Toute la production, à quelques petits détails près, est entièrement automatisée, numérisée et robotisée. Tout est synchronisé comme les instruments de musique dans un orchestre.
 
 
Le SIAMS et son «Club»
La SIAMS (Salon des moyens de production microtechniques) a lieu tous les printemps des années paires.
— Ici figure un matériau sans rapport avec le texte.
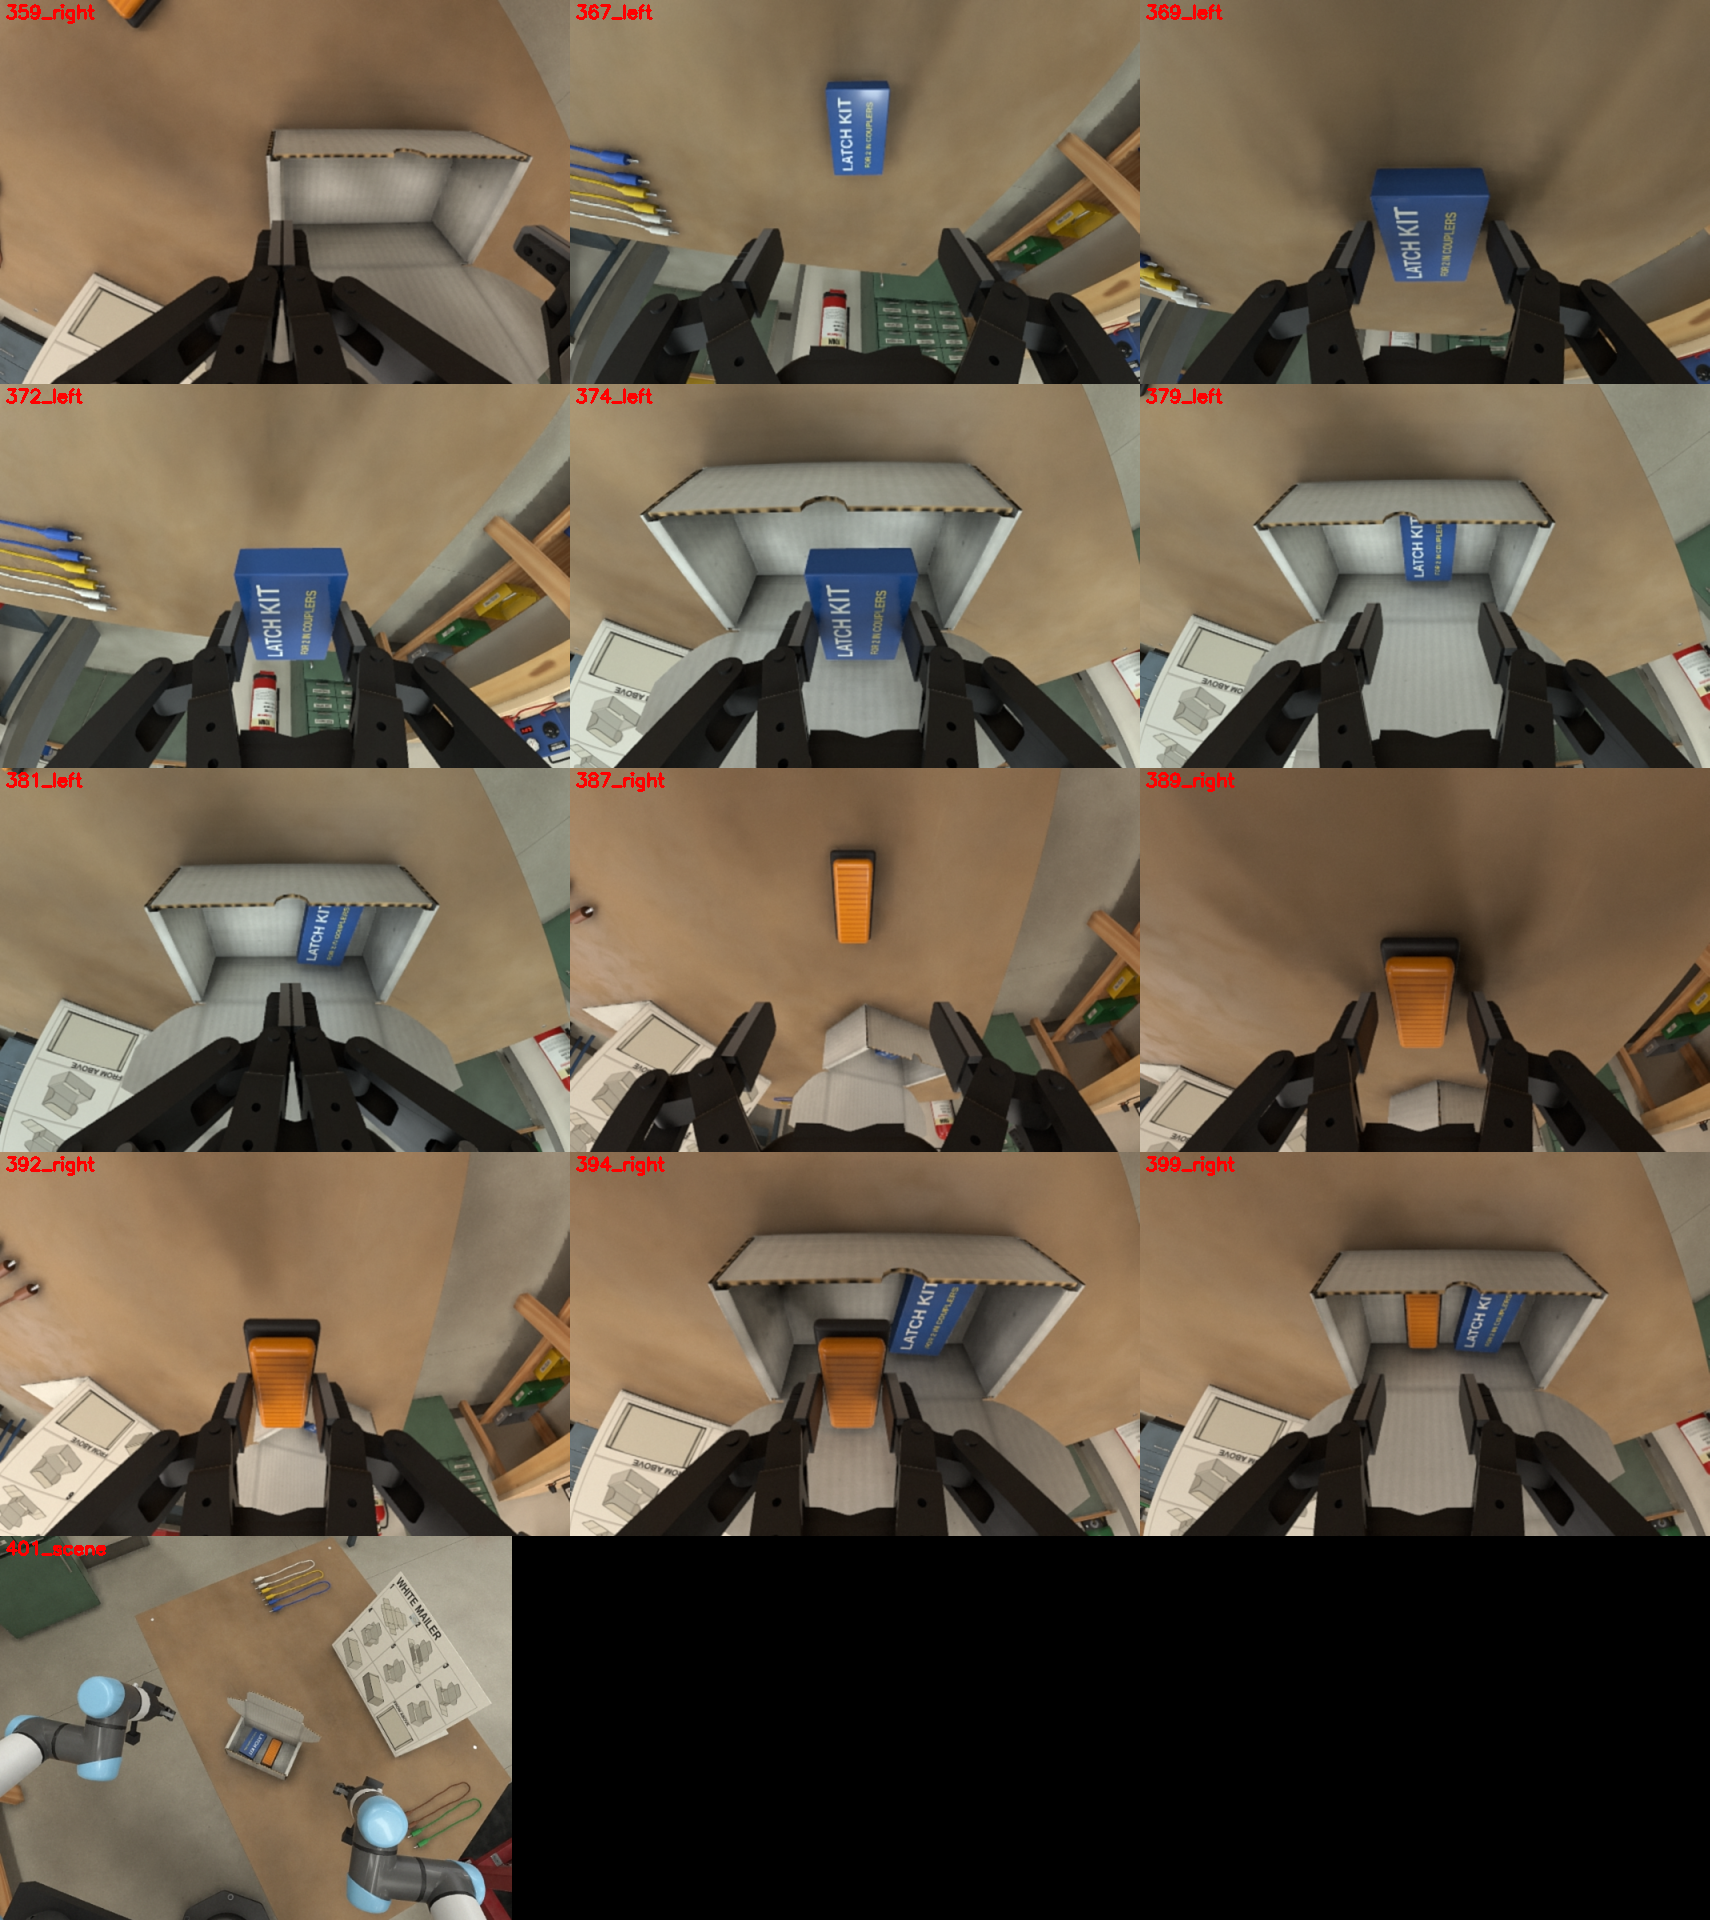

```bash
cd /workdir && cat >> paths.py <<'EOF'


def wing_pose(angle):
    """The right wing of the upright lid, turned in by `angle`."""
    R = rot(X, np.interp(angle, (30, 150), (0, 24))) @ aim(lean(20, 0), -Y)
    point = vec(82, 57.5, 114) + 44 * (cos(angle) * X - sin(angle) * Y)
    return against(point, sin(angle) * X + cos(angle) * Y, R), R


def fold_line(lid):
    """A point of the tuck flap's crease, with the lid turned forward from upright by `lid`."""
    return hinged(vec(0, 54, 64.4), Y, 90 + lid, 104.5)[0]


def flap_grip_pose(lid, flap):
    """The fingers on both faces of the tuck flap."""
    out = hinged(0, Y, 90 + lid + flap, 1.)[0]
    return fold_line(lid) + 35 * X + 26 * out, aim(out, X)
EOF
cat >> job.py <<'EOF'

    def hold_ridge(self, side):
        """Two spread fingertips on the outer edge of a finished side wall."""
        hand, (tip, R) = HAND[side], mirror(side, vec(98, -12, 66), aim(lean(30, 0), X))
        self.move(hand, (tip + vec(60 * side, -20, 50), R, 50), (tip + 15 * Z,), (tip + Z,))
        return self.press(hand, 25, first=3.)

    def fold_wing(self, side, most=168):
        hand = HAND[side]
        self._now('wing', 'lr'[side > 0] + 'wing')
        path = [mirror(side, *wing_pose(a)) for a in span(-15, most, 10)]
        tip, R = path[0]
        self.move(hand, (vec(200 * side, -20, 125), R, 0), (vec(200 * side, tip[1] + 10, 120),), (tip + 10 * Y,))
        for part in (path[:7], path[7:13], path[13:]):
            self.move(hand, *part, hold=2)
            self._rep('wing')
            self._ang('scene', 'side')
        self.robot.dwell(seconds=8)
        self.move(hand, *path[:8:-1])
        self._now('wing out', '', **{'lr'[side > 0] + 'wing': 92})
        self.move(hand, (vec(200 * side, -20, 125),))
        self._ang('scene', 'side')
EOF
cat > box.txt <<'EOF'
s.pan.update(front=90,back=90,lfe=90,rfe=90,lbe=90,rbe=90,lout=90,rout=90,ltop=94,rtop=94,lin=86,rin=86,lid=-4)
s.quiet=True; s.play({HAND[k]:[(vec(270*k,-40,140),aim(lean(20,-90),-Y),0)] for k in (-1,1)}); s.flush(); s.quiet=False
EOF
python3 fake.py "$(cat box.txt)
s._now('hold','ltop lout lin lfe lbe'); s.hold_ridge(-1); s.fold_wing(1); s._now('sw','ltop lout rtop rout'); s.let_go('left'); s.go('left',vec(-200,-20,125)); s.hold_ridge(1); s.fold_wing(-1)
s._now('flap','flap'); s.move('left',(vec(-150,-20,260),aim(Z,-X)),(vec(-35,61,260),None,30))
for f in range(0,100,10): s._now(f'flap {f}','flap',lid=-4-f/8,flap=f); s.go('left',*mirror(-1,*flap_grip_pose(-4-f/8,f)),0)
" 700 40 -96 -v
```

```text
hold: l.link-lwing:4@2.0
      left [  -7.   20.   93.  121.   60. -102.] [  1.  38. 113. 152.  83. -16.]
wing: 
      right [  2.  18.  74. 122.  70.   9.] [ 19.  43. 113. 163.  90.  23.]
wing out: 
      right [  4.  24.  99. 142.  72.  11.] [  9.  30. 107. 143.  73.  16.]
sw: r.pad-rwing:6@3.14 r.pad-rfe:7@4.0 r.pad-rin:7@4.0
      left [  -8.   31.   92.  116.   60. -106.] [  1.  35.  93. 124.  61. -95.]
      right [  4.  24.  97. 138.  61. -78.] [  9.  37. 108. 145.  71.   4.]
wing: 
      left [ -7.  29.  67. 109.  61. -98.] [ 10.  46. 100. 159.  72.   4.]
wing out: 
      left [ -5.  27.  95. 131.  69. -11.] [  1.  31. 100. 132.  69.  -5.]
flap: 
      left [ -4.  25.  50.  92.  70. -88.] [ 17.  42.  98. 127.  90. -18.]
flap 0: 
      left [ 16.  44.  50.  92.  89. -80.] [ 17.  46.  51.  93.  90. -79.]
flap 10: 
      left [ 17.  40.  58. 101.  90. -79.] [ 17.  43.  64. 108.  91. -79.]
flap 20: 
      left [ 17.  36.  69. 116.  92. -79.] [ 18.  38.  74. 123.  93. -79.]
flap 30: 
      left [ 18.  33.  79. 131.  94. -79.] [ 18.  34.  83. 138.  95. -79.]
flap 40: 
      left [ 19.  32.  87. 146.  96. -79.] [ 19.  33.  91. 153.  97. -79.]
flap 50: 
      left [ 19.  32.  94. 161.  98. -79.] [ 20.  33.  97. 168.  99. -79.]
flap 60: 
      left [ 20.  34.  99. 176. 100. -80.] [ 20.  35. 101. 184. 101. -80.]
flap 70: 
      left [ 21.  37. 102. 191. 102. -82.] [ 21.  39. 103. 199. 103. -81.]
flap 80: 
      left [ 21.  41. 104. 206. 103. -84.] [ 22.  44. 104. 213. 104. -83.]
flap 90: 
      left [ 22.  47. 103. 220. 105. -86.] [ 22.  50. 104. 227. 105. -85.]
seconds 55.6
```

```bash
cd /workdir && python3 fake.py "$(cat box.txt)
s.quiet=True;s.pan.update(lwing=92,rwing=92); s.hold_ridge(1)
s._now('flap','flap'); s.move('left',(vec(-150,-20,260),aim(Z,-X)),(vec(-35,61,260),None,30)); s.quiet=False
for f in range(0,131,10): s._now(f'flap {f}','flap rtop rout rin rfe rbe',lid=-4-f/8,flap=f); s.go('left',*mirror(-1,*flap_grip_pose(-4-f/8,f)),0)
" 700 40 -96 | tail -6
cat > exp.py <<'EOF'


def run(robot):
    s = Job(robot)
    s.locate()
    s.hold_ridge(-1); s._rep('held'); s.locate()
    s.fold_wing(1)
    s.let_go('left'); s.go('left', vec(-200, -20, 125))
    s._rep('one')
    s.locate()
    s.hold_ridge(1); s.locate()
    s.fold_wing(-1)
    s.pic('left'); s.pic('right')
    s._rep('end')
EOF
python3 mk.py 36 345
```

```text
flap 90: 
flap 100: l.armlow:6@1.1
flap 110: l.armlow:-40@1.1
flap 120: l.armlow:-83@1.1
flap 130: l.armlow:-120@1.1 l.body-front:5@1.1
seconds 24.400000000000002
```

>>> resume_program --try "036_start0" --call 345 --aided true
La prochaine édition se tiendra au Forum de l’Arc à Moutier, du 17 au 20 avril 2018. L’idée d’un «Club SIAMS», qui est une initiative destinée à compléter l’offre du salon par des actions ciblées, a été validée par le comité des exposants au SIAMS. Selon Pierre-Yves Kohler, directeur du SIAMS, «cette initiative a pour but d’apporter encore plus de valeur au salon avec l’idée de base d’organiser des manifestation, des visites d’entreprises et autres actions, dans un esprit interactif et convivial, ce qui procure aux participants une possibilité unique d’élargir aussi bien leur horizon professionnel que le cercle de leurs relations». C’est dans cet esprit qu’une première manifestation (objet de cet article) a été organisée sous la forme d’un voyage d’études de deux jours, ayant pour objet la visite en exclusivité de deux grandes entreprises industrielles alsaciennes, en principe très secrètes et difficiles d’accès, dont les processus de production sont entièrement automatisés et robotisés dans l’esprit du concept «Industrie 4.0». Ce fut un succès, avec la participation d’une quarantaine de représentants de l’industrie arc-jurassienne. D’autres manifestations seront organisées tout au long de l’année.